4. Discussion and conclusions

In the present study, we mainly employ the bifurcation analysis method to elucidate the mechanism of generating the pathological spontaneous beta oscillations triggered by coupling strengths and intrinsic properties of the STN and GPe populations. The results reveal that the increase of inter-coupling strength between STN and GPe populations enhances the generation of spontaneous beta oscillations, and results in the decrease of oscillation frequency. However, the increasing of intra-coupling strength of GPe can prevent the oscillations from being generated, and thus dramatically increasing the oscillation frequency. We further conduct theoretical analysis to provide an insight into the role of the inter-coupling strength of GPe population played in the generating and regulating of the oscillations. Furthermore, our study reveals that the intra-coupling strength of the GPe population can reshape the interacting relationship between STN and GPe populations, and determine which population exerts a more important influence on the generation of the spontaneous beta oscillations. The present results provide testable hypotheses for future experimental work.
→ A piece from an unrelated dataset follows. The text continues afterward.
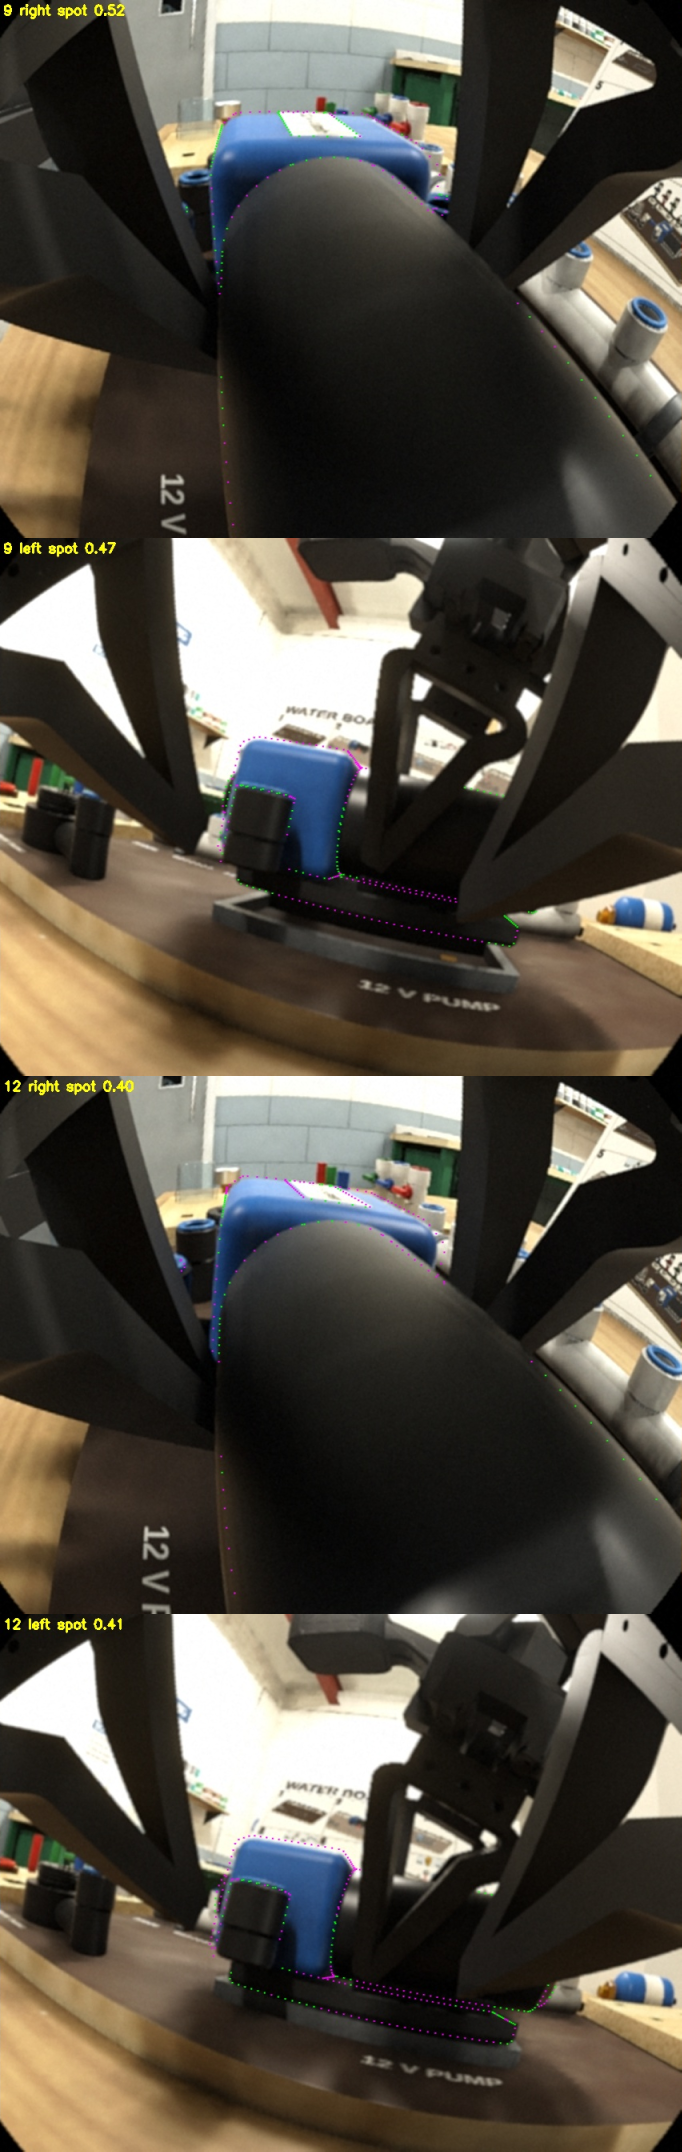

In the present study, we focus on exploring the generation of the spontaneous beta oscillations caused by the excessive changes of parameters in the STN–GPe model. However, the inputs of the STN–GPe model from the cortex and striatum should also exert influence on the beta oscillations. In future study, we will further probe the roles of the inputs from cortex and striatum played in inducing physiological beta oscillations.